= Autistic distinct anxiety =

Atypical anxiety symptoms in autistic people

Autistic distinct anxiety refers to anxiety symptoms in the context of autism that are not typically captured by standard DSM criteria for anxiety disorders.
Autistic-specific anxiety includes unique triggers and responses not commonly observed in neurotypical individuals.
These anxieties are often unique to individuals with ASD and can manifest as fears of change, uncommon phobias (e.g., specific sounds, facial features), and anxieties related to social confusion rather than just fear of negative evaluation. Co-occurring anxiety disorders and ASD in children is hard to diagnose due to overlapping symptoms of many anxiety disorders and ASD and the lack of appropriate diagnostic tools.

== Treatment ==
Treatment techniques for children with distinct anxiety have been studied insufficiently, mainly with male participants that are considered to have high-functioning ASD. There is either insufficient or inadequate research on treatment of distinct anxiety in children with lower IQs.

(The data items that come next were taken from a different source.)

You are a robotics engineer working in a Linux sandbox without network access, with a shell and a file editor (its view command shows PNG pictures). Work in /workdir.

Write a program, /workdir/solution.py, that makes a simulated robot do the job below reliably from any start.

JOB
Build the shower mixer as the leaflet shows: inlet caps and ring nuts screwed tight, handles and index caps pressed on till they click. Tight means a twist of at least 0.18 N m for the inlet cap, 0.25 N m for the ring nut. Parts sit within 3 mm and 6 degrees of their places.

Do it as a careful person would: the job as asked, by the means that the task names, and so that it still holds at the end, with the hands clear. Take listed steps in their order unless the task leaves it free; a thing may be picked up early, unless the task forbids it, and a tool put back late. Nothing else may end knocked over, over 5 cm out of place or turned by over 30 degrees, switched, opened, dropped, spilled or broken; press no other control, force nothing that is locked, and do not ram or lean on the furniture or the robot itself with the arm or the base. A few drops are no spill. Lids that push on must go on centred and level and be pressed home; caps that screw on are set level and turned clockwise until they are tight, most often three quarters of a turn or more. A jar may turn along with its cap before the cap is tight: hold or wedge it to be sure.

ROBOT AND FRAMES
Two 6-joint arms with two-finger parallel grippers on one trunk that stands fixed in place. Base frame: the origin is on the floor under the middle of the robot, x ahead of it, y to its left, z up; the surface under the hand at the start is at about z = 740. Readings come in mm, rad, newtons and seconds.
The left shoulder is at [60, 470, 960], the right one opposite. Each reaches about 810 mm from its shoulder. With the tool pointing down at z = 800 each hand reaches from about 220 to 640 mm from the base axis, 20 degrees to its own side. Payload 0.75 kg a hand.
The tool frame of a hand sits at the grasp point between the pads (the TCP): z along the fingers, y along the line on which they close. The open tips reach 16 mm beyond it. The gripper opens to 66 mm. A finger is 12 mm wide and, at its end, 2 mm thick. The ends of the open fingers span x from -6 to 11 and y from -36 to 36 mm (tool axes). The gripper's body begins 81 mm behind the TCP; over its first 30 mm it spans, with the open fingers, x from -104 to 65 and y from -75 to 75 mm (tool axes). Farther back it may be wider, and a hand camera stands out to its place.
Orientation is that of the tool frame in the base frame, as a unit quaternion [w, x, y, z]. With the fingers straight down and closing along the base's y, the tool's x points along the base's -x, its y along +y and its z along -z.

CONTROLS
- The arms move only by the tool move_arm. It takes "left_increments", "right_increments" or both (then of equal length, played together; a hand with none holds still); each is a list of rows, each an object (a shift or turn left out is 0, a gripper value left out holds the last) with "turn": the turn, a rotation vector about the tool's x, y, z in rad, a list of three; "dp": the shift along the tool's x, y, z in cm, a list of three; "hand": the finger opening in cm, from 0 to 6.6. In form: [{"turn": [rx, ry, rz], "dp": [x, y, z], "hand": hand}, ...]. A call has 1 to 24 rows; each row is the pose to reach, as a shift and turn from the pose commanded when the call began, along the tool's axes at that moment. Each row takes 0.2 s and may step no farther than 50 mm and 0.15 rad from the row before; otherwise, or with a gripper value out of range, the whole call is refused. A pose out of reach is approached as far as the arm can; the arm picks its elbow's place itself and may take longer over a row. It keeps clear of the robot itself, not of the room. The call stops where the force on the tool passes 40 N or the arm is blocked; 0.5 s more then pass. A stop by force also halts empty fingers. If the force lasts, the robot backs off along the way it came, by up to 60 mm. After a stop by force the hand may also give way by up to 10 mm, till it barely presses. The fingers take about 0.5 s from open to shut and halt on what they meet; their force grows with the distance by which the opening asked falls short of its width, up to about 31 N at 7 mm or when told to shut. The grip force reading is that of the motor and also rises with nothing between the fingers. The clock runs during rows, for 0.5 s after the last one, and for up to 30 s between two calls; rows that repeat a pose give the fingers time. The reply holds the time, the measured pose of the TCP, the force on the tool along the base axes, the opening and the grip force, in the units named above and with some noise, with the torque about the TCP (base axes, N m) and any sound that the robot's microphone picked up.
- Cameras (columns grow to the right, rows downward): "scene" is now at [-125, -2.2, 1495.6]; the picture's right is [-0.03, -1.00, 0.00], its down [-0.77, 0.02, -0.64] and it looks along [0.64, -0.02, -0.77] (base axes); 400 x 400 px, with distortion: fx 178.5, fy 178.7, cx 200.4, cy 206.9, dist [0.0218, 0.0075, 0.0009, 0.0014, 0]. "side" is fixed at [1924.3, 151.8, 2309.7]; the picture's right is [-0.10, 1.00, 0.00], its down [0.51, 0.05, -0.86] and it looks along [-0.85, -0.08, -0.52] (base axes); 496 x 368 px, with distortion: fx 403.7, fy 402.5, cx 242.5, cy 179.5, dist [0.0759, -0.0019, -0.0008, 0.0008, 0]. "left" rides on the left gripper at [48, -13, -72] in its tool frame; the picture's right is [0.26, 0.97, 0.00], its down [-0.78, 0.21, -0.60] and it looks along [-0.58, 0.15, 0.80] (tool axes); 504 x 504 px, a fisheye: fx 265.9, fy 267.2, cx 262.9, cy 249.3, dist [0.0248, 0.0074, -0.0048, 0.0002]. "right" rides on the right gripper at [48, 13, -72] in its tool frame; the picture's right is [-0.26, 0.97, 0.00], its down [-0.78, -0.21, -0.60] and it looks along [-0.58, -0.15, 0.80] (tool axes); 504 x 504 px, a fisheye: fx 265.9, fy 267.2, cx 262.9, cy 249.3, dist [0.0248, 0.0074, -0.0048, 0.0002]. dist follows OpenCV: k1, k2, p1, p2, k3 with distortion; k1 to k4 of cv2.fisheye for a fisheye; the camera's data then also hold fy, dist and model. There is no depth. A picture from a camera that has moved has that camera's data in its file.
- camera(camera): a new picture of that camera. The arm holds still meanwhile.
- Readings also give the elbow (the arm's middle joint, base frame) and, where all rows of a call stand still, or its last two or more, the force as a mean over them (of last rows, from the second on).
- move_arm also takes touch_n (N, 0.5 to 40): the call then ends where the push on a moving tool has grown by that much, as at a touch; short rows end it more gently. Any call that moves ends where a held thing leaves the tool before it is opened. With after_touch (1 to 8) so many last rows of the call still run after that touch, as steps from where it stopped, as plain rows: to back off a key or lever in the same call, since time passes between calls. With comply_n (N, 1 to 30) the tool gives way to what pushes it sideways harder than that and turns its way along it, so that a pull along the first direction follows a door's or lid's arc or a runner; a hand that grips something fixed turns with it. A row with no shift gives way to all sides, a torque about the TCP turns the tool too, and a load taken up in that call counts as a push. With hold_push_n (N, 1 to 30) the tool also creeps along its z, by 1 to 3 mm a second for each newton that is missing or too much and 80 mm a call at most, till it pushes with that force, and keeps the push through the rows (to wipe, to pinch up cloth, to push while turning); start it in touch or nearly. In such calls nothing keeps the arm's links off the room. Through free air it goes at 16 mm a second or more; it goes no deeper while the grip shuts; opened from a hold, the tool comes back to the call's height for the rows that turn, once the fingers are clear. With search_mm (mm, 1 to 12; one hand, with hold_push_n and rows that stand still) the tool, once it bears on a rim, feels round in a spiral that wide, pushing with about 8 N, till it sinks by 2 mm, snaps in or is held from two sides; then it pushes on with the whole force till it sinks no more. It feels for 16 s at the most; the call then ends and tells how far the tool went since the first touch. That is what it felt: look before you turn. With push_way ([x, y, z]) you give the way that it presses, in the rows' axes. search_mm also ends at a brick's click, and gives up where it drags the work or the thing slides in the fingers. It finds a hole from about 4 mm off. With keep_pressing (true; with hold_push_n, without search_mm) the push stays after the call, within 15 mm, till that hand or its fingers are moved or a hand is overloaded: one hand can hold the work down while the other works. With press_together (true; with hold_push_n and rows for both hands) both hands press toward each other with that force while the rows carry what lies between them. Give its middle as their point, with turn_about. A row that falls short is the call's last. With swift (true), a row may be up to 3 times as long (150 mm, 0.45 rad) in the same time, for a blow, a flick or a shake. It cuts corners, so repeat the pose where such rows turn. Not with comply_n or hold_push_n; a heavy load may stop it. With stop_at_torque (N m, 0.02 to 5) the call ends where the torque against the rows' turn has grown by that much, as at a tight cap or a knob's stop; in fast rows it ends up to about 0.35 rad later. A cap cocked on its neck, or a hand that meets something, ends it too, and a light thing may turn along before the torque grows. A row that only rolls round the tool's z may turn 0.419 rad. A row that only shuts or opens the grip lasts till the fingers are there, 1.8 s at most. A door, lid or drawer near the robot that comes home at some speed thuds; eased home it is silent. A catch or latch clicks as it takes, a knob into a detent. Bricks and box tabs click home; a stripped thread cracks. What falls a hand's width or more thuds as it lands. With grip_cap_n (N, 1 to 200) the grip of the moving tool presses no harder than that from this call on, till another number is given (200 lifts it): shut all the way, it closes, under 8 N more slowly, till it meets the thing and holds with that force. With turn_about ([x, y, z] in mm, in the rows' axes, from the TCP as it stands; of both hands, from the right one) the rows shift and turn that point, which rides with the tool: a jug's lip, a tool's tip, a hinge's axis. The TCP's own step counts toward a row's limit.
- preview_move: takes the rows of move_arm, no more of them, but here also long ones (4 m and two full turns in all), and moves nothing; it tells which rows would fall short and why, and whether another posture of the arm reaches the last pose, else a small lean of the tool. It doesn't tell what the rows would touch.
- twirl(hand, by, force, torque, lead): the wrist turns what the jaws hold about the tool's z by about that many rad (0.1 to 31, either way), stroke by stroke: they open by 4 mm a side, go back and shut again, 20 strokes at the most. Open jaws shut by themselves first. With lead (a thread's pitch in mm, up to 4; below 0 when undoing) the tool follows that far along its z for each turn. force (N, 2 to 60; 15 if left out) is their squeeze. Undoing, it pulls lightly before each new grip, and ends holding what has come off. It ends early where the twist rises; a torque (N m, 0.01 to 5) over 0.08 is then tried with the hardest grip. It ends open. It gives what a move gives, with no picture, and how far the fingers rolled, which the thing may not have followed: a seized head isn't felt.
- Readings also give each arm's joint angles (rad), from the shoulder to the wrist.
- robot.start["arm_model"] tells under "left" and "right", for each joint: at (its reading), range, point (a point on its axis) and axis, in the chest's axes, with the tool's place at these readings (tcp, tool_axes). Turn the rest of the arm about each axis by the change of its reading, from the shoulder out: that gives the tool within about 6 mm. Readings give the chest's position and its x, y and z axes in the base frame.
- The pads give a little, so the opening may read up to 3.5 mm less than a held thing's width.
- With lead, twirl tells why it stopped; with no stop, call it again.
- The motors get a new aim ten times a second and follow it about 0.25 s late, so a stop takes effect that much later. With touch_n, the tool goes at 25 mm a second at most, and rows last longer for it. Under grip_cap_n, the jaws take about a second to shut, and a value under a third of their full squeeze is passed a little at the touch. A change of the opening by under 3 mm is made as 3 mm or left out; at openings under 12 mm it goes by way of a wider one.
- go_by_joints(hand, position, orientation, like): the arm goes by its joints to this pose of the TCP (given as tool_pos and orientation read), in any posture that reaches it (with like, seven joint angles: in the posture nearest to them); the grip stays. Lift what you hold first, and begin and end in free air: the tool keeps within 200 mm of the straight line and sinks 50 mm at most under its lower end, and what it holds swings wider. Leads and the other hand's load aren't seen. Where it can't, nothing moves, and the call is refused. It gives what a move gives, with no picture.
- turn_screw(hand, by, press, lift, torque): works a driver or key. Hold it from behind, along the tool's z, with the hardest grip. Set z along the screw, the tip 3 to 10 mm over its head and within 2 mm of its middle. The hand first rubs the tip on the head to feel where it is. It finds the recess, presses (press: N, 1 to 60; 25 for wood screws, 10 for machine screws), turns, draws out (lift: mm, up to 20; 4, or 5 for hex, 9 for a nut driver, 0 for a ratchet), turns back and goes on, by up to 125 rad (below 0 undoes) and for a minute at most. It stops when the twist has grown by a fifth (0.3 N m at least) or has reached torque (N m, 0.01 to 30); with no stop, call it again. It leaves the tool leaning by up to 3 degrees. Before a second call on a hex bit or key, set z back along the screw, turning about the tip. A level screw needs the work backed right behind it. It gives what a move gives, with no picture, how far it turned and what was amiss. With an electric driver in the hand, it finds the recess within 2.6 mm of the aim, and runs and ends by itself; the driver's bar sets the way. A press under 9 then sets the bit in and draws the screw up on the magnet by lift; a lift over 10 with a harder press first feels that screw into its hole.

=== Psychological techniques ===
Cognitive-behavioral therapy (CBT) has shown to be most effective for management of anxiety symptoms in children with ASD, especially when adapted to the child rather than used in the fixed standard model. CBT requires a minimum level of functioning to be successful, which excludes children who experience major behavioral difficulties, coexisting or psychotic or mood disorders, or moderate to severe intellectual disabilities.

=== Medication ===
The little research done on pharmacological treatments for children with distinct anxiety has been inconclusive.